Chagrin Valley Learning Collective
Meet Our Team
Meet Our Team
Learning Collective Staff
Staff at Chagrin Valley Learning Collective and other self-directed learning programs serve many different roles and consider themselves to be facilitators rather than teachers. They work with members in areas such as upholding safety, problem solving, administrative duties, and maintaining buildings and grounds. They communicate with parents, organize field trips, maintain finances and budget, and more. There are no staff duties that members can’t join in and contribute to if they would like.
Erin Rodriguez
Program Staff and Parent
Erin Rodriguez is a K-12 licensed Art Educator with over ten years of teaching in diverse settings. She earned a BA in Art Education from Kent State University, completing her student teaching in Quito, Ecuador. After graduation, Erin moved to Washington D.C. for three years, teaching and embracing her love for painting, drawing, sculpture, ceramics, printmaking, and photography. She spent a year teaching English in South Korea before returning to her hometown of Cleveland Heights in 2010. Since then, Erin has been teaching art in charter schools across Cleveland as well as raising her son Franklin while simultaneously earning a Masters in Art Education from Boston University. She is drawn to Chagrin Valley Learning Collective because of its intentional education focus and the opportunity to join a community of like-minded learners.
Paige Rutz
Program Staff
Kyote YOST
Program Staff
Kyotē loves to nurture the world around them. She helps care for the children, animals, and gardens of her beloved community as much as she can while balancing student life. Kyotē attends Kent State University, from which they will soon be graduating with a Bachelor’s degree in both Environmental Studies and Psychology. These combined curriculums helped Kyotē develop an intersectional understanding of wellness and healing for Earth’s collective family. Some of Kyotē’s favorite ways to foster her own wellness are singing, creating art, exploring outside with loved ones of all species, and slowing down to cherish life’s many precious moments.

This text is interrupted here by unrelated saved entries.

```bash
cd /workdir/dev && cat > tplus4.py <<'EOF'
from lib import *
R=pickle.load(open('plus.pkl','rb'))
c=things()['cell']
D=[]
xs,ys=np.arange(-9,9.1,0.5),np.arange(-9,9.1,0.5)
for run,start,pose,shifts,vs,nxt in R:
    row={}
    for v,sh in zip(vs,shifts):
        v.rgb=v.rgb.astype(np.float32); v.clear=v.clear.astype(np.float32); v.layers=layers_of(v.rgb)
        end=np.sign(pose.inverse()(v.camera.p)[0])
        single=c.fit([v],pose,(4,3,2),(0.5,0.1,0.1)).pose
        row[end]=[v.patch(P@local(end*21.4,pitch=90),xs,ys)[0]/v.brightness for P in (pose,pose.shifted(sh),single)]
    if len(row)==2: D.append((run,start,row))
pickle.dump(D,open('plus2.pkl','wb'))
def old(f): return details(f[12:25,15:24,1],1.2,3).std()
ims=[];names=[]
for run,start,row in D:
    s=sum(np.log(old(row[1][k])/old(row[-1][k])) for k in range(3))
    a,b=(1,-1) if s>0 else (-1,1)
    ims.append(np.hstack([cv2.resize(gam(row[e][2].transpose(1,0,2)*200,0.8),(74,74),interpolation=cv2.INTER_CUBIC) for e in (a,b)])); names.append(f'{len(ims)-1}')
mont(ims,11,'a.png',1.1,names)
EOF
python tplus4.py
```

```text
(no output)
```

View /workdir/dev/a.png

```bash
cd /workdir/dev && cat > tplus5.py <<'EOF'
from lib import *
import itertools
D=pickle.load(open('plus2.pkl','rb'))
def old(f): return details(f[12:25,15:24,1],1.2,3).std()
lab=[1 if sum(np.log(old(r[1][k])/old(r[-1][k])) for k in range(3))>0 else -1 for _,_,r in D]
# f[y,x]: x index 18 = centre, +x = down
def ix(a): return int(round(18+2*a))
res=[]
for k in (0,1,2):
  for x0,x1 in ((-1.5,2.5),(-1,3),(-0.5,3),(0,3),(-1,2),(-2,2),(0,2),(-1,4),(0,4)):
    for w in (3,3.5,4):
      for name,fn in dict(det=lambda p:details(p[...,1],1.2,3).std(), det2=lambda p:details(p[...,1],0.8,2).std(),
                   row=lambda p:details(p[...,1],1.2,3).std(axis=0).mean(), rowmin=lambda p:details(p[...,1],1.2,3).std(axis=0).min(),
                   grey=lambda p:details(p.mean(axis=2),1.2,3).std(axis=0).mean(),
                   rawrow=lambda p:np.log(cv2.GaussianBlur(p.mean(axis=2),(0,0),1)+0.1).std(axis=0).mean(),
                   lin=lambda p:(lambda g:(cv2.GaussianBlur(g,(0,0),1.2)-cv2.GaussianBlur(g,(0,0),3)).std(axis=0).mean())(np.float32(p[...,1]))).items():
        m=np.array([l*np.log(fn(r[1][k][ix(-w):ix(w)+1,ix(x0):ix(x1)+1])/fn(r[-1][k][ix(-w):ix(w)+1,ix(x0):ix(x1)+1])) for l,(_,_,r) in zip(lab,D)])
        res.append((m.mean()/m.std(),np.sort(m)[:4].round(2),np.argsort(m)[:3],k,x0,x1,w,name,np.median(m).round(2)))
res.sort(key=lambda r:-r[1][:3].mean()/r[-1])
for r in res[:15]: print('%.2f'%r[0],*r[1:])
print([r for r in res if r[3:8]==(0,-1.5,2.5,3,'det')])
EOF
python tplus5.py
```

Kyotē is committed to intergenerational empowerment. She believes our youth deserves the same level of respect as our elders, as they have just as much to teach us. She is ever-inspired by children’s magical imaginations and creativity. Kyotē has extensive experience engaging with youth of all ages in a variety of indoor and outdoor settings including elementary schools, state parks, farmer’s markets, summer camps, and more. She is grateful for any opportunity to cultivate safe, supportive spaces where youth can explore themselves and their worlds freely. The CVLC achieves this as successfully as Kyotē has ever seen, and she is so honored and excited to become a part of it!
Kelly Clark
Founder of Chagrin Valley School – the inspiration for Chagrin Valley Learning Collective
Kelly grew up spending her free time reading and exploring the woods with the neighborhood kids. She majored in physics at The University of Chicago (BA) and The University of California at Santa Cruz (MA). Kelly taught in several mostly progressive/mainstream educational environments from kindergarten through college undergraduate level. During that time she developed a variety of curriculum in science (physics, chemistry, physical science), math (algebra & statistics), food systems, and engineering/design and was constantly experimenting with approaches to increase students engagement with the material (coaching, team-work, inquiry-based learning, problem-based learning, experiential learning, and so on). After over a quarter of a century she had to acknowledge that she had failed to discover an approach that would result in authentic, deep, and lasting learning for even a fraction of the students. Rather she found that most students (at the high school level) were primarily focused on the evaluation aspect rather than meaningful engagement with the material. And on top of that they had very little free time and were highly stressed.
On the advice of a colleague, she looked into the democratic education model first practiced in the US by Sudbury Valley School in Massachusetts. Peter Gray’s book, Free to Learn, about the fundamental role of free play in learning, inspired Kelly to leave her job at an elite private school to start the Chagrin Valley School on her permaculture farm.